One of the crucial components of well integrity evaluation in offshore drilling is to determine the cement bond quality assuring proper hydraulic sealing. On the Norwegian Continental Shelf (NCS) an industry standard as informative reference imposes verification of cement length and potential barriers using bonding logs. Traditionally, for the last 50 years, wireline (WL) sonic tools have been extensively used for this purpose. However, the applicability of logging-while-drilling (LWD) sonic tools for quantitative cement evaluation was explored in the recent development drilling campaign on the Dvalin Field in the Norwegian Sea, owing to significant advantages on operational efficiency and tool conveyance in any well trajectory.

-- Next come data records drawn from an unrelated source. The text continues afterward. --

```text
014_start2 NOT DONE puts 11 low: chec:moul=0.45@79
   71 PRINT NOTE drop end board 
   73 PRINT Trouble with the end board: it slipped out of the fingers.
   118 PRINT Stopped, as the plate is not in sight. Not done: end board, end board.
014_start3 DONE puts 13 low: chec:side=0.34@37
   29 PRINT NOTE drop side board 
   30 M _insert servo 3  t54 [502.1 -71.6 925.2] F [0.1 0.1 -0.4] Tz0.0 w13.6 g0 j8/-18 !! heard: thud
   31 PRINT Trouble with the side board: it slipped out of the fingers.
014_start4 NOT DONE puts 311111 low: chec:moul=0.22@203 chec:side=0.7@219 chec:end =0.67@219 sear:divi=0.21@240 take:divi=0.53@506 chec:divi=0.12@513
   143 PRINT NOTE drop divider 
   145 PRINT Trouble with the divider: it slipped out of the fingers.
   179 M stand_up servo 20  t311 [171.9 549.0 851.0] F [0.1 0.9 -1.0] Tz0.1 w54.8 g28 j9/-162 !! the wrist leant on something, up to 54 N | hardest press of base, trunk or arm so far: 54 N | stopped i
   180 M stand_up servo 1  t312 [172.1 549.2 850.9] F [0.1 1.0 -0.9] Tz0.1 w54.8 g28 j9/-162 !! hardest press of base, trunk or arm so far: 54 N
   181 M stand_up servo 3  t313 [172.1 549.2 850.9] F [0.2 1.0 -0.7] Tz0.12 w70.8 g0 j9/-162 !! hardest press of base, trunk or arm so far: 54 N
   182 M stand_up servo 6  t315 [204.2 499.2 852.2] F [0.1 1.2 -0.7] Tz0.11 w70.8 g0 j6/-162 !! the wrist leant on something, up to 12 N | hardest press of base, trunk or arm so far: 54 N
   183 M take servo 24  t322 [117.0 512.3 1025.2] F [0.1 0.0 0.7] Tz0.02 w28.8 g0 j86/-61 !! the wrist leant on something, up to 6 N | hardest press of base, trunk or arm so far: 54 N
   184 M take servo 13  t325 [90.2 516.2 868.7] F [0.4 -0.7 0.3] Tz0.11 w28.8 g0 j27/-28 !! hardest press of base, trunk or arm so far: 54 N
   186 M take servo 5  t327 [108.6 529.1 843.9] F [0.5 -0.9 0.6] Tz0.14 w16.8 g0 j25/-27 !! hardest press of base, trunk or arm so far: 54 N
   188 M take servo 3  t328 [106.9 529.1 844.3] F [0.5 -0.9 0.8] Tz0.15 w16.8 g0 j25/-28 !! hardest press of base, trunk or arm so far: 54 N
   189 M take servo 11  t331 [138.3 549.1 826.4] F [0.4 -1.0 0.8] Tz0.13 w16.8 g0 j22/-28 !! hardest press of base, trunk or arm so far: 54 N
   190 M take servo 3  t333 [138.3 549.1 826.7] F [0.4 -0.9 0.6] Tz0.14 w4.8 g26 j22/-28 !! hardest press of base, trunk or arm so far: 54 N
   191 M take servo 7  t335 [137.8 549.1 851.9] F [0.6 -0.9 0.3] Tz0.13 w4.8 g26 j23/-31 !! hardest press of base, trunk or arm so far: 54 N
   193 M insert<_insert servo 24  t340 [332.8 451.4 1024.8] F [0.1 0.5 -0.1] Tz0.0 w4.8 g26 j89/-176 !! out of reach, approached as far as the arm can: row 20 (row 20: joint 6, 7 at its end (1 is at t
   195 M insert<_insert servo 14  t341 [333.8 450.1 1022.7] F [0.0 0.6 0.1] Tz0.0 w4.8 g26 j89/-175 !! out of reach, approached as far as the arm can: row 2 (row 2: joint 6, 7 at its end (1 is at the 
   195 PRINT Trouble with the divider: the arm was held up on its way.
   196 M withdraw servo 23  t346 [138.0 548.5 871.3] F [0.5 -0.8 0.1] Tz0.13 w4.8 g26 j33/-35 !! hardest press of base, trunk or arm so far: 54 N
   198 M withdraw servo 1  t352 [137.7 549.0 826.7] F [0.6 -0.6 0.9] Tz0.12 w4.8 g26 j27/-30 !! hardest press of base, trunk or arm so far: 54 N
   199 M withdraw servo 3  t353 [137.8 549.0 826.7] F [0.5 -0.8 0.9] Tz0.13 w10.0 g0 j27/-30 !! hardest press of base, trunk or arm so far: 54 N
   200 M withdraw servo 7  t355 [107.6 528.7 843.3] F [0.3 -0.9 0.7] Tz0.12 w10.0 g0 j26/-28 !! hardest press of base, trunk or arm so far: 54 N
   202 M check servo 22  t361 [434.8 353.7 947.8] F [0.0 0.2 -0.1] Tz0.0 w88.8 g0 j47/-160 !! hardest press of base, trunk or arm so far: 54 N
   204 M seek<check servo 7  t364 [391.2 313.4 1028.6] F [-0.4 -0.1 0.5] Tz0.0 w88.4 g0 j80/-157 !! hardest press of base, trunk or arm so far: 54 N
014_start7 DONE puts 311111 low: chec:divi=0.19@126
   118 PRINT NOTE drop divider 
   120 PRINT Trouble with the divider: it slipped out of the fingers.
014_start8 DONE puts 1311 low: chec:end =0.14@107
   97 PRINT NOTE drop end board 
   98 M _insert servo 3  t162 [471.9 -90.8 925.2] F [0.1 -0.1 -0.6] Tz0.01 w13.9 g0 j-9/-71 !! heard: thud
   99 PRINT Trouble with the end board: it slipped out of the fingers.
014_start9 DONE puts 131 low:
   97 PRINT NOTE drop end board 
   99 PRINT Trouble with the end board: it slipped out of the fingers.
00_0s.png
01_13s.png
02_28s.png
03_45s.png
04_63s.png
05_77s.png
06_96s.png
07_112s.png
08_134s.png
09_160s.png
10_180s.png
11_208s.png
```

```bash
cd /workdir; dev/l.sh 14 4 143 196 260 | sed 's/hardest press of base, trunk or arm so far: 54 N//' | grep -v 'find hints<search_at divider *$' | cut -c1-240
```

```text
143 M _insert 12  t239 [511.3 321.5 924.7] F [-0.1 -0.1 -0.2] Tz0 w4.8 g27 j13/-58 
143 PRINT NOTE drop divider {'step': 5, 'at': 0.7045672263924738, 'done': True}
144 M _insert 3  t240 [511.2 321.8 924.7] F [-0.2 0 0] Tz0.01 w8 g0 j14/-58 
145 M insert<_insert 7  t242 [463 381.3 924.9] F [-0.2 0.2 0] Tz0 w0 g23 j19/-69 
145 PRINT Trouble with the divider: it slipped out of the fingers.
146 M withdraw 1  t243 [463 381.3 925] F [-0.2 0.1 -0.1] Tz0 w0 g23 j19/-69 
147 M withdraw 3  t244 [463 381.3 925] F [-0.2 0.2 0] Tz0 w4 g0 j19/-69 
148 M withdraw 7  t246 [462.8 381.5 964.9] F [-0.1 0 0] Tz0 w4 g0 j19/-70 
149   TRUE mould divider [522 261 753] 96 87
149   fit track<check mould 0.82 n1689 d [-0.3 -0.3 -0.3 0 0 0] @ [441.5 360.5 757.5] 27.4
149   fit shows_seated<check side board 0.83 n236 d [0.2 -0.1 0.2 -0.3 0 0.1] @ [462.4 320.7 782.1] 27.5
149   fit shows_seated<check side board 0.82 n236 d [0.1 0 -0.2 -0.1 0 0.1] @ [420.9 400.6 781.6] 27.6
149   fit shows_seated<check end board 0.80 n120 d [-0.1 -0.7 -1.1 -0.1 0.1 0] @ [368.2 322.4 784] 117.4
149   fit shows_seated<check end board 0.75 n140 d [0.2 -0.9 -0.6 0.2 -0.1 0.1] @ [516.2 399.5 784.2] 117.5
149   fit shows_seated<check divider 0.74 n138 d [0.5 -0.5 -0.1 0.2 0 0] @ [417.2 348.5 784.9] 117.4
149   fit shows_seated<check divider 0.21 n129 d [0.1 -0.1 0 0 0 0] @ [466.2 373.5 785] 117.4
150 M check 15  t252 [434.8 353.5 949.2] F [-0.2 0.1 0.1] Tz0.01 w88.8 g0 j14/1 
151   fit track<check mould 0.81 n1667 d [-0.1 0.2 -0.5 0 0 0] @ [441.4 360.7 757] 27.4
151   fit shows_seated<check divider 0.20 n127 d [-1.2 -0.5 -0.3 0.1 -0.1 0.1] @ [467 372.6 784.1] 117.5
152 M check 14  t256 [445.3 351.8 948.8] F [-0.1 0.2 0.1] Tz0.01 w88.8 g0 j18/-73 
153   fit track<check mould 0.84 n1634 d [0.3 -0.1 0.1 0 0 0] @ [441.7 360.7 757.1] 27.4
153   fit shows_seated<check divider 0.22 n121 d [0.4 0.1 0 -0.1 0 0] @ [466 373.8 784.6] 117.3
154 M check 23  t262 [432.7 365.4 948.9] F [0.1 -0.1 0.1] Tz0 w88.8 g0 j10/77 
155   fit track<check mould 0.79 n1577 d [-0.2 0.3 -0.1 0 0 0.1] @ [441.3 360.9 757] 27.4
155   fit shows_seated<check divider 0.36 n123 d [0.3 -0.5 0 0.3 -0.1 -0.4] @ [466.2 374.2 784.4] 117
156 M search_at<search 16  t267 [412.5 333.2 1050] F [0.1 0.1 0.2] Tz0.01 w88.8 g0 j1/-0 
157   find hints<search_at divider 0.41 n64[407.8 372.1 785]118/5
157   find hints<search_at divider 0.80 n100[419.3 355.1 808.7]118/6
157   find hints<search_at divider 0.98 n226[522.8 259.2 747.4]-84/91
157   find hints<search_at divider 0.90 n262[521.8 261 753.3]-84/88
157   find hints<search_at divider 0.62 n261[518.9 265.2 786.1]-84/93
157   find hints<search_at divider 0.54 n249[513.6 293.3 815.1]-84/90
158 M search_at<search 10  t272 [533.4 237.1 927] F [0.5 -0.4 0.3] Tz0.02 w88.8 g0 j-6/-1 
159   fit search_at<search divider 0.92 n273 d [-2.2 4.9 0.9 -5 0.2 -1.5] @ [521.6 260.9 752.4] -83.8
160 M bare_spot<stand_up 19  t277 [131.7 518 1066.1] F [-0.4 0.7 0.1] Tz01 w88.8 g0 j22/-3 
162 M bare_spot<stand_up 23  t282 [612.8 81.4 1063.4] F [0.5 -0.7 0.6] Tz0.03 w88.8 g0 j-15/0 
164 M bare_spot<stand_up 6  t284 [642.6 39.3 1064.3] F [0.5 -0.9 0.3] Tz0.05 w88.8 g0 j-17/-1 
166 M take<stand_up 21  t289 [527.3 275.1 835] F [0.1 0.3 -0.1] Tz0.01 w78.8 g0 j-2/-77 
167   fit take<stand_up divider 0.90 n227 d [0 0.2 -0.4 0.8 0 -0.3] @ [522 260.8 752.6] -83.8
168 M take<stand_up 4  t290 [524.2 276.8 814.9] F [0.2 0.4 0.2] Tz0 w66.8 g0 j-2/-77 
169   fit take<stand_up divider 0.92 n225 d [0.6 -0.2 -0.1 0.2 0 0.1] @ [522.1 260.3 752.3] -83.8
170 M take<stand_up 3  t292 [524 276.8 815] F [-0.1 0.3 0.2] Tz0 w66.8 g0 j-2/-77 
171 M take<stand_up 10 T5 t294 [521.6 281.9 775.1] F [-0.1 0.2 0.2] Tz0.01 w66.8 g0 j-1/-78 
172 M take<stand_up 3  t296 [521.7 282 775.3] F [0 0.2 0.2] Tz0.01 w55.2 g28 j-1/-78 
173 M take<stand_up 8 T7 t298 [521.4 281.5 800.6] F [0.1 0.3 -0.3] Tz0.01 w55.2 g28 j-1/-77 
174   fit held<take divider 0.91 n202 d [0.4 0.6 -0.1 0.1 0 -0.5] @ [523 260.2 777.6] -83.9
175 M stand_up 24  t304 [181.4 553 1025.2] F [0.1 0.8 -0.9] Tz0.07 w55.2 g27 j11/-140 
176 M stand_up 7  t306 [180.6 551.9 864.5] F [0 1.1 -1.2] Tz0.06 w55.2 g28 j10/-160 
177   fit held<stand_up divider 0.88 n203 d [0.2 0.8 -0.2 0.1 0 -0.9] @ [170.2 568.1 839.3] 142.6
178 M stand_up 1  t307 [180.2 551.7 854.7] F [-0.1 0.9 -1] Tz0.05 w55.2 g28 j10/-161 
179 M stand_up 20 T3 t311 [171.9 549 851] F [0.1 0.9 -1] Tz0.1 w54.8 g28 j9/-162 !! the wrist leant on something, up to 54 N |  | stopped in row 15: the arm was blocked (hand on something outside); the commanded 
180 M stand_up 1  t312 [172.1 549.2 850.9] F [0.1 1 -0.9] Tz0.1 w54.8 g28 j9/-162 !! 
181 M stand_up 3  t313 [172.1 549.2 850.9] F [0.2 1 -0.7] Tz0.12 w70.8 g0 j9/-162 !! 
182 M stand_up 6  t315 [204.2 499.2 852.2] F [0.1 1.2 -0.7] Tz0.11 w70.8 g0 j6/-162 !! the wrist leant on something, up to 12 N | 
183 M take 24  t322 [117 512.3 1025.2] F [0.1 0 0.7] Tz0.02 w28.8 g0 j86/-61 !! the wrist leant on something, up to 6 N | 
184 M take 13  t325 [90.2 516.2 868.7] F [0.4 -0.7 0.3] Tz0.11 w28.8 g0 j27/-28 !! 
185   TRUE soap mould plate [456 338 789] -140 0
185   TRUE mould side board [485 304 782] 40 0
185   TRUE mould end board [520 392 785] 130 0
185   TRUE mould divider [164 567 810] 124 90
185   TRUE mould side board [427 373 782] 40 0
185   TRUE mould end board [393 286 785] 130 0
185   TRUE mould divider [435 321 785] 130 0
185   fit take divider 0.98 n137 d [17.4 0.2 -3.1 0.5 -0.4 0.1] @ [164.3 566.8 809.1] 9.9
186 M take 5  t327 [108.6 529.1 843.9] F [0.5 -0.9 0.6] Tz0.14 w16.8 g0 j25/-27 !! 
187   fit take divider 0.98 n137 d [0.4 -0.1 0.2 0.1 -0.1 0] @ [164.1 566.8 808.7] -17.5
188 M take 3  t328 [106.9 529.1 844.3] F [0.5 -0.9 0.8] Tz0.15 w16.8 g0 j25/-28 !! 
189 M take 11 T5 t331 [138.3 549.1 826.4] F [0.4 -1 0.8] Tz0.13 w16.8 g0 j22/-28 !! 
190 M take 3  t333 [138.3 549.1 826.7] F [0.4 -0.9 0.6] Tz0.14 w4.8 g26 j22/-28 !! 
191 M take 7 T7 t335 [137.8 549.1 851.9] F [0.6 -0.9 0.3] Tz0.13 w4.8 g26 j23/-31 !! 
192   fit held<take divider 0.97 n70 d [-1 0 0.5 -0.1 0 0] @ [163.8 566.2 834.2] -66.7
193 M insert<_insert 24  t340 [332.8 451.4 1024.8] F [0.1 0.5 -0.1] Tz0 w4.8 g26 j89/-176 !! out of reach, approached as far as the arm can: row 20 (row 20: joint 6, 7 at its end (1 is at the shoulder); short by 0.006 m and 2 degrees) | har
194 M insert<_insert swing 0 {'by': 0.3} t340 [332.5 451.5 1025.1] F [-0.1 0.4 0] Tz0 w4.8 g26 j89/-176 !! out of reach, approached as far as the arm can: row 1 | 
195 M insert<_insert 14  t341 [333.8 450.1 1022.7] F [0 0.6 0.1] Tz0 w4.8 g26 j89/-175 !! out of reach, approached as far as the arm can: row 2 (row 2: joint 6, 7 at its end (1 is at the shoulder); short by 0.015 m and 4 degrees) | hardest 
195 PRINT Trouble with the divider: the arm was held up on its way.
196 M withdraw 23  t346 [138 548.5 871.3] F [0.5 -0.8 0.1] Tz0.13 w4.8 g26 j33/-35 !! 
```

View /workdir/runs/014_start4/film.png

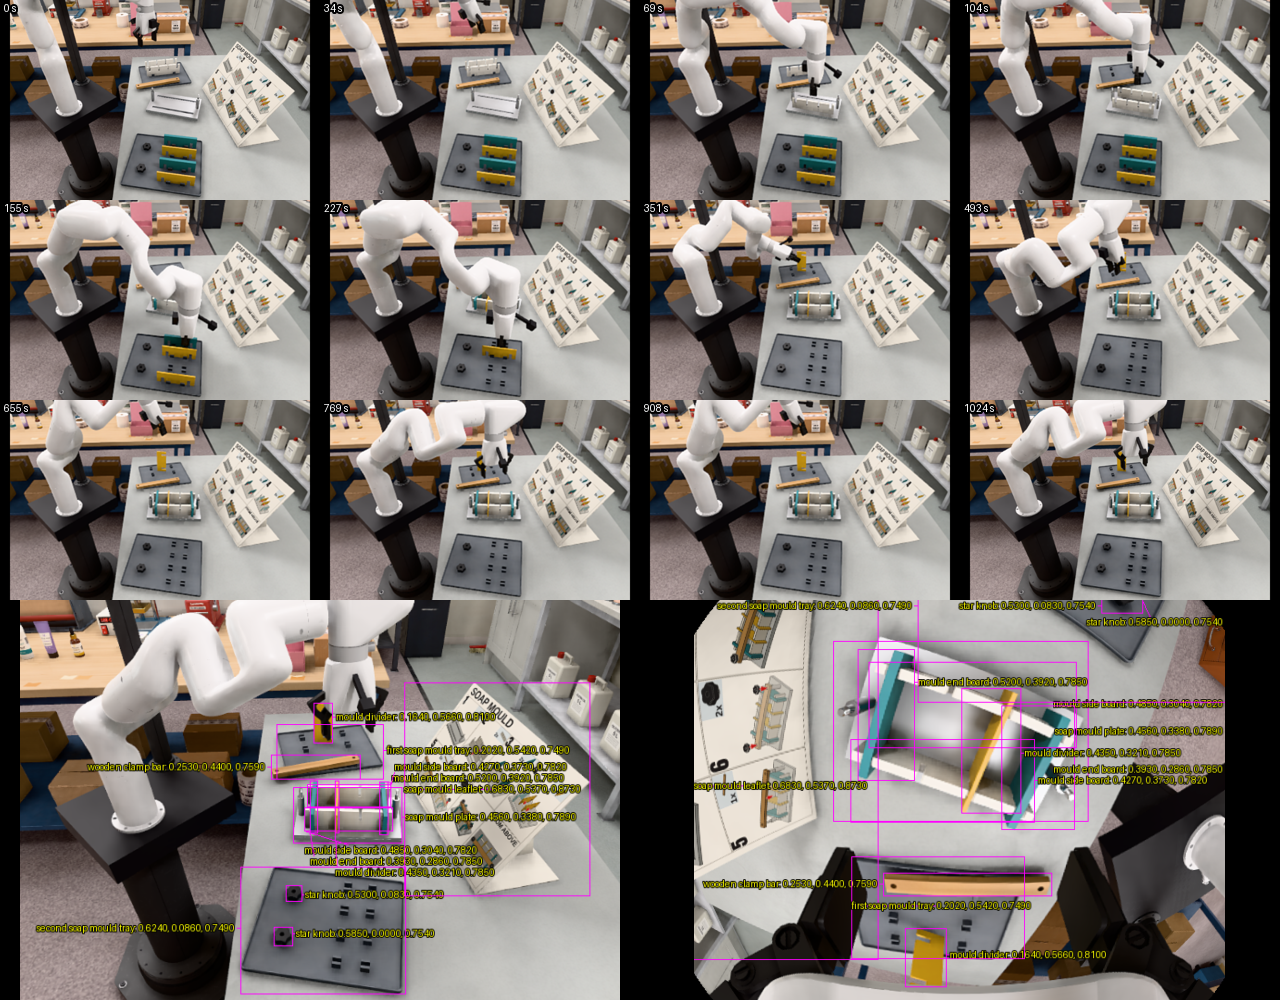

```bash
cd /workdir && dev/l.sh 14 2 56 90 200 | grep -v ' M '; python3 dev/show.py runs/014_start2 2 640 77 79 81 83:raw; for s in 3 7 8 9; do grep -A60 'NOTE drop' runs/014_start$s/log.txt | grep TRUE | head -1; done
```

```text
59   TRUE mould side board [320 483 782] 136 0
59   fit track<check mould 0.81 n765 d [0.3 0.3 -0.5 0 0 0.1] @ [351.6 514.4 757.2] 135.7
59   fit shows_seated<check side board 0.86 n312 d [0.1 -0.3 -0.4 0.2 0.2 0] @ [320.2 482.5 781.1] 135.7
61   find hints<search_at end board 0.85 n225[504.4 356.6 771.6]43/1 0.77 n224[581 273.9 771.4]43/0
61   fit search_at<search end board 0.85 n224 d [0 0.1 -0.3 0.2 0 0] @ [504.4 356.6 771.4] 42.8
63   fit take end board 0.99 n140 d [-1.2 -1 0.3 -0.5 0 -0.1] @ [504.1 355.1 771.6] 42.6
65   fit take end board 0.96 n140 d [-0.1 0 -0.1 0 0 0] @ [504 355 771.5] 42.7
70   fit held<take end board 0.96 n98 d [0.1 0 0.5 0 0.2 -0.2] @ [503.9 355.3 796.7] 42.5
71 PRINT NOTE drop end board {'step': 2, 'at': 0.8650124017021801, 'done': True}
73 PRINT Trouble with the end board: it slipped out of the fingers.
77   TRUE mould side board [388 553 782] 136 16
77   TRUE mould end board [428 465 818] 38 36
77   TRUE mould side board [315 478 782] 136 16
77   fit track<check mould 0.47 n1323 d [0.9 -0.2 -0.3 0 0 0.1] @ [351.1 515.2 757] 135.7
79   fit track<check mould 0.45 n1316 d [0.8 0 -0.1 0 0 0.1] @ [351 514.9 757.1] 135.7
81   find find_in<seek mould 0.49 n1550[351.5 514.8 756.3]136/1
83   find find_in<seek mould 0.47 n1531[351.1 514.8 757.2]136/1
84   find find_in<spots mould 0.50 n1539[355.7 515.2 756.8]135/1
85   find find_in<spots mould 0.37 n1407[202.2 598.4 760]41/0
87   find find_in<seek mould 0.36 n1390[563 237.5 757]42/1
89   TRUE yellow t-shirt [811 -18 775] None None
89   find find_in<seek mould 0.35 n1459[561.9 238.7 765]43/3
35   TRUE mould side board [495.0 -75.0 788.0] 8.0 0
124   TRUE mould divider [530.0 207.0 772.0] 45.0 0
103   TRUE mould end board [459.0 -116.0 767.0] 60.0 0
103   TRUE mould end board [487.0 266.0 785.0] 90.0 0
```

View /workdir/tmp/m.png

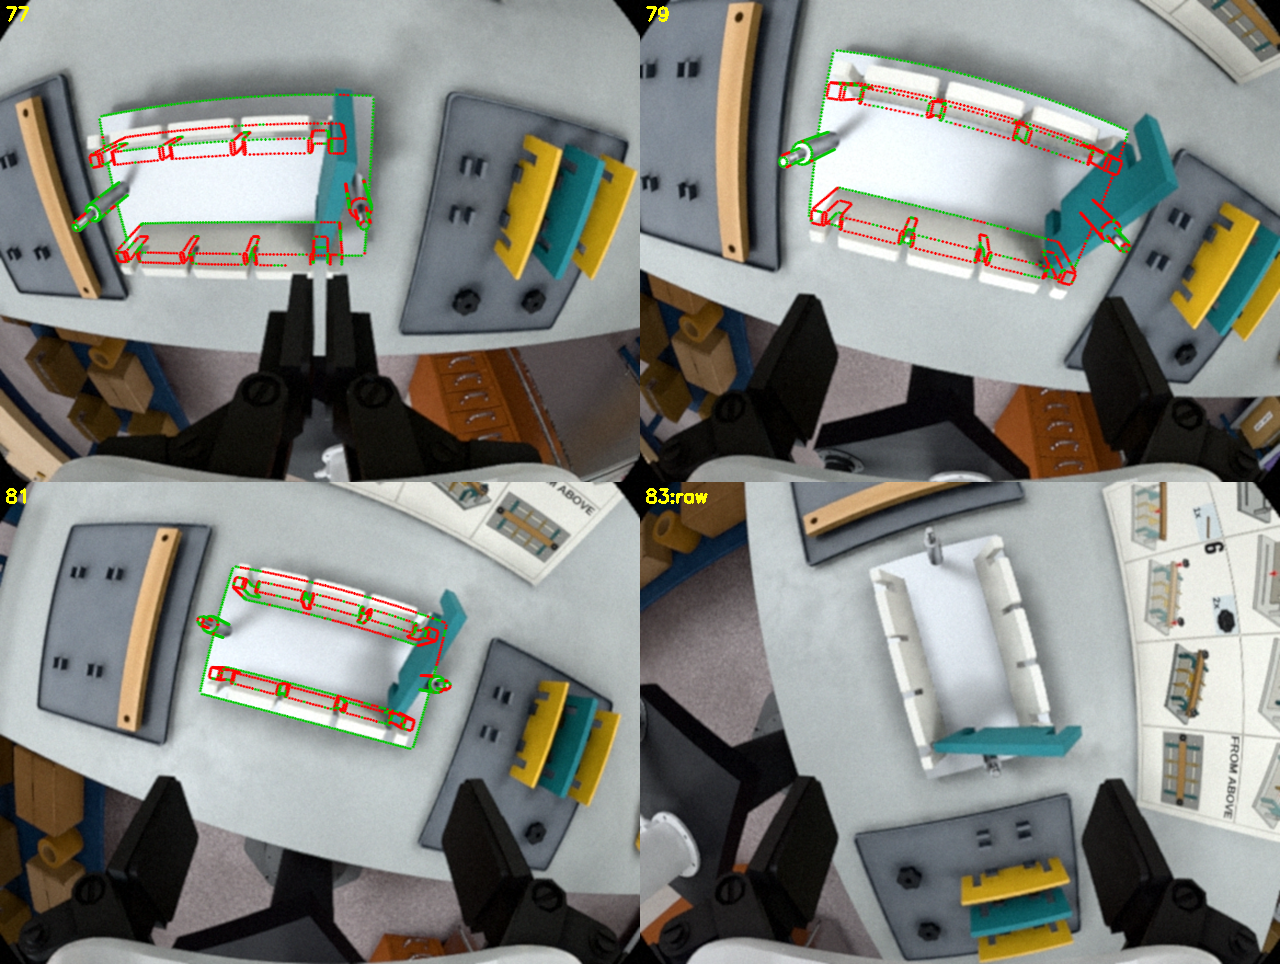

Cement bond evaluation from conventional peak-to-peak amplitude method has shown robust results up to bond indexes of 0.6 for LWD sonic tools. Above this limit, the casing signal is smaller than the collar signal and the amplitude method loses sensitivity to bonding. This practical challenge in the LWD realm was overcome through the inclusion of attenuation rate measurements, which responds accordingly in higher bonding environments. The two methods are used in a hybrid approach providing a full range quantitative bond index (QBI) introduced by Izuhara et al. (2017). In order to conform with local requirements related to well integrity and to ascertain the QBI potential from LWD monopole sonic, a wireline cement bond log (CBL) was acquired in the first well of the campaign for comparison. This enabled the strategic deployment of LWD QBI service in subsequent wells.

LWD sonic monopole data was acquired at a controlled speed of 900ft/h. The high-fidelity waveforms were analyzed in a suitable time window and both amplitude- and attenuation-based bond indexes were derived. The combined hybrid bond index showed an excellent match with the wireline reference CBL, both in zones of high as well as lower cement bonding. The presence of formation arrivals was also in good correlation with zones of proper bonding distinguishable on the QBI results. This established the robustness of the LWD cement logging and ensured its applicability in the rest of the campaign which was carried out successfully.

While the results from LWD cement evaluation service are omnidirectional, it comes with a wide range of benefits related to rig cost or conveyance in tough borehole trajectories. Early evaluation of cement quality by LWD sonic tools helps to provide adequate time for taking remedial actions if necessary. The LWD sonic as part of the drilling BHA enables this acquisition and service in non-dedicated runs, with the possibility of multiple passes for observing time-lapse effects. Also, the large sizes of LWD tools relative to the wellbore ensures a lower signal attenuation in the annulus and more effective stabilization, thereby providing a reliable bond index.